What “cloud” actually means at SMB scale
For most UK SMBs, “the cloud” means three things in practice: Microsoft 365 for productivity, hosted desktops where they’re genuinely needed, and Microsoft Azure for the bits that don’t fit elsewhere, line-of-business apps, server workloads that haven’t been replaced by SaaS, file storage that needs more control than SharePoint gives.
The mistake most businesses make is treating cloud as a single product to buy rather than a set of choices to make. A proper cloud setup for a 20-person consultancy looks nothing like one for a 40-person construction firm running specialist software. The work is in the design, what runs where, how it integrates, what it costs, what happens when it breaks, and that’s where I focus.
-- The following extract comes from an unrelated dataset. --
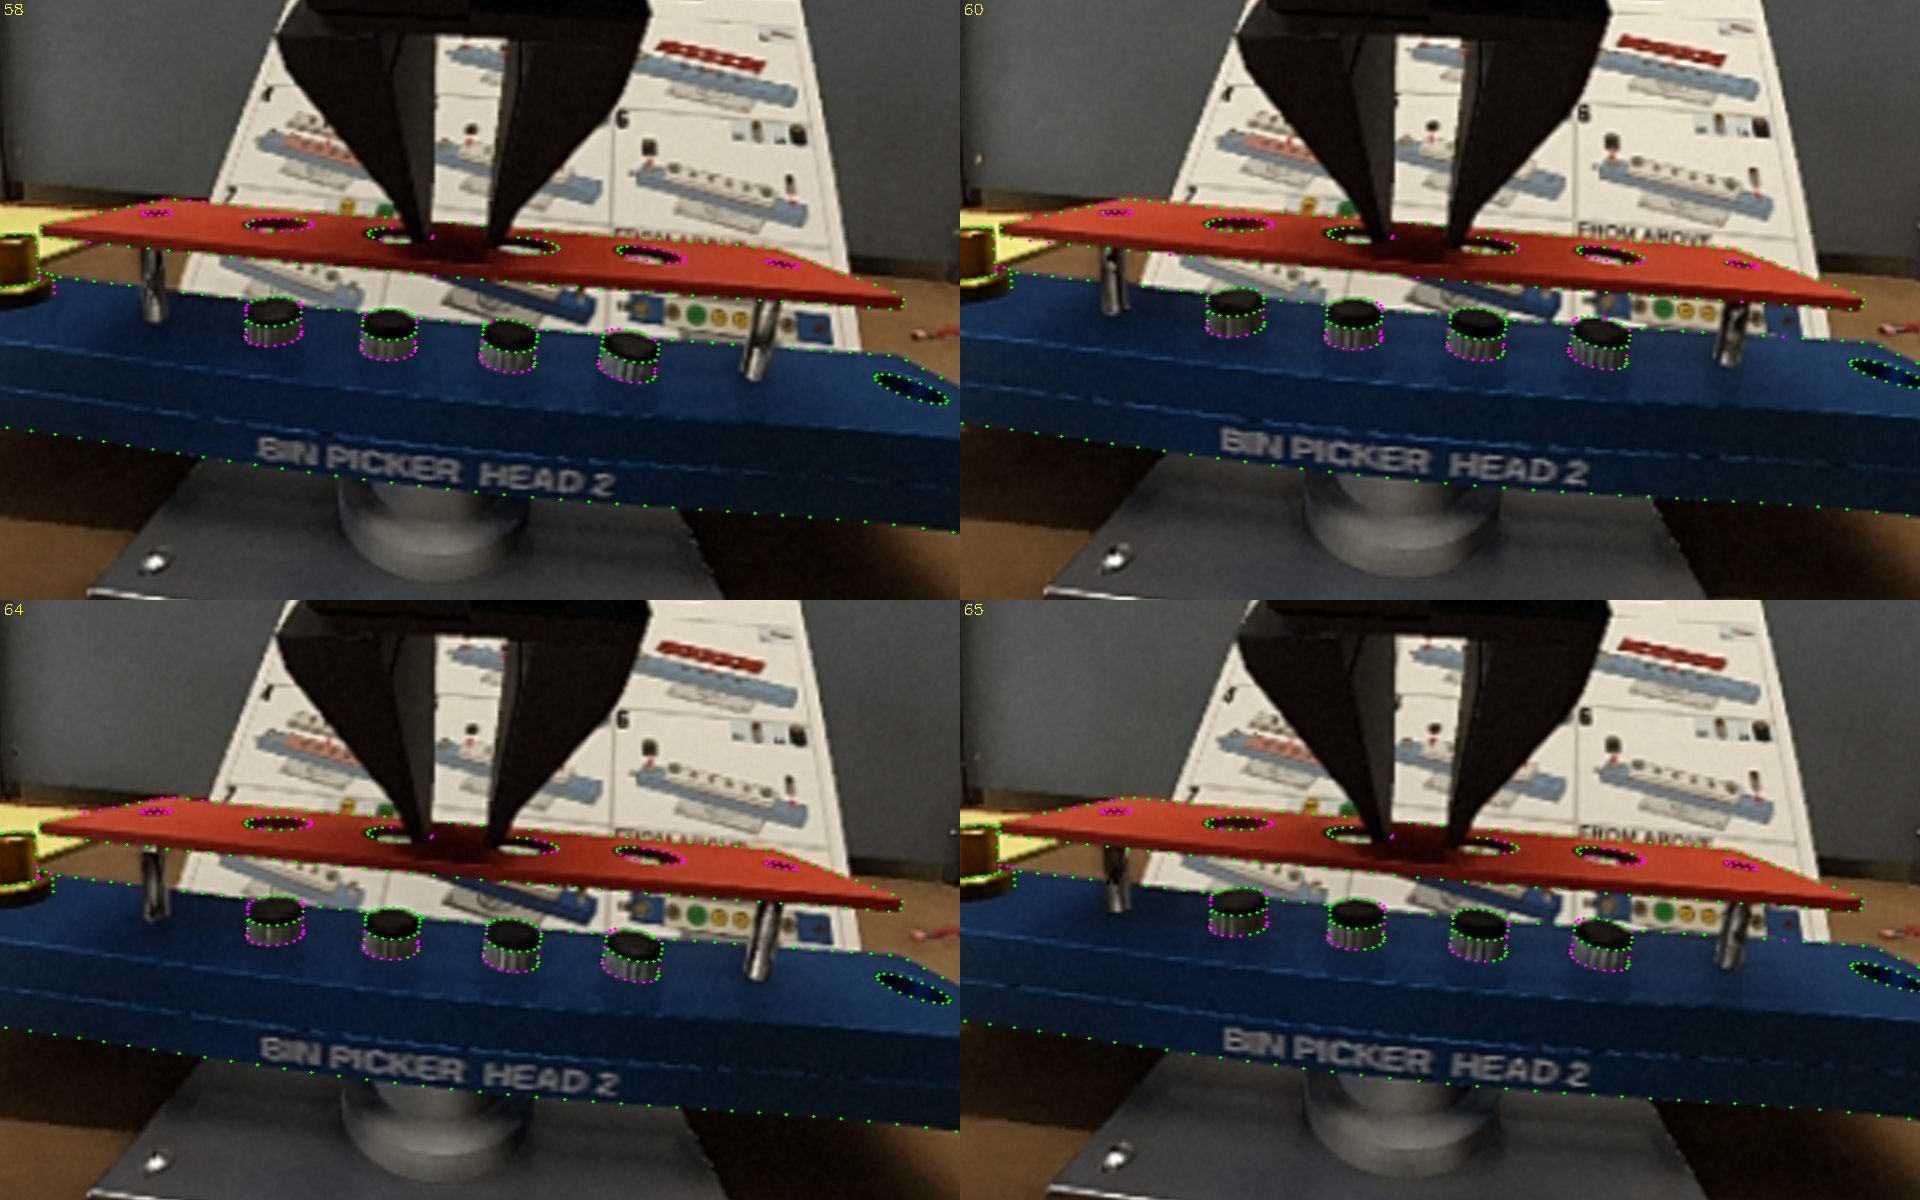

Hosted desktops, when they make sense
There’s a stretch of the market where hosted desktops genuinely solve a problem: businesses running line-of-business software that doesn’t have a modern web equivalent, businesses with hybrid teams that need the exact same desktop wherever they log in, businesses with regulatory requirements around data location that need a controlled desktop environment.
For those businesses, a hosted desktop is the right answer. I provision them on Microsoft Azure or via specialist hosted-desktop providers depending on what the workload calls for, get the line-of-business software properly installed and licensed, and manage the environment ongoing as part of a retainer.
For most general office work in 2026, though, hosted desktops are overkill. Windows 11 plus Microsoft 365 plus modern device management gives you a better experience for most workers. I’ll tell you straight whether your business actually needs hosted desktops or whether you’d be better served by a more modern setup.
Migrations done carefully
Cloud migrations go wrong when they’re treated as a single technical event rather than a project. I plan migrations in stages: discovery (what’s running on your existing infrastructure, who uses it, when), design (what each workload should look like in the cloud, what the cost looks like, what the integration plan is), execution (in waves, with rollback plans), and stabilisation (where the new setup runs alongside the old until everyone’s confident).
Backup gets the same treatment. A backup setup is only worth what its last successful tested restore was worth. I configure 3-2-1 backup, three copies, two different media types, at least one offsite, with regular tested restores documented. If you’ve never actually restored from your current backup, we should probably do that first.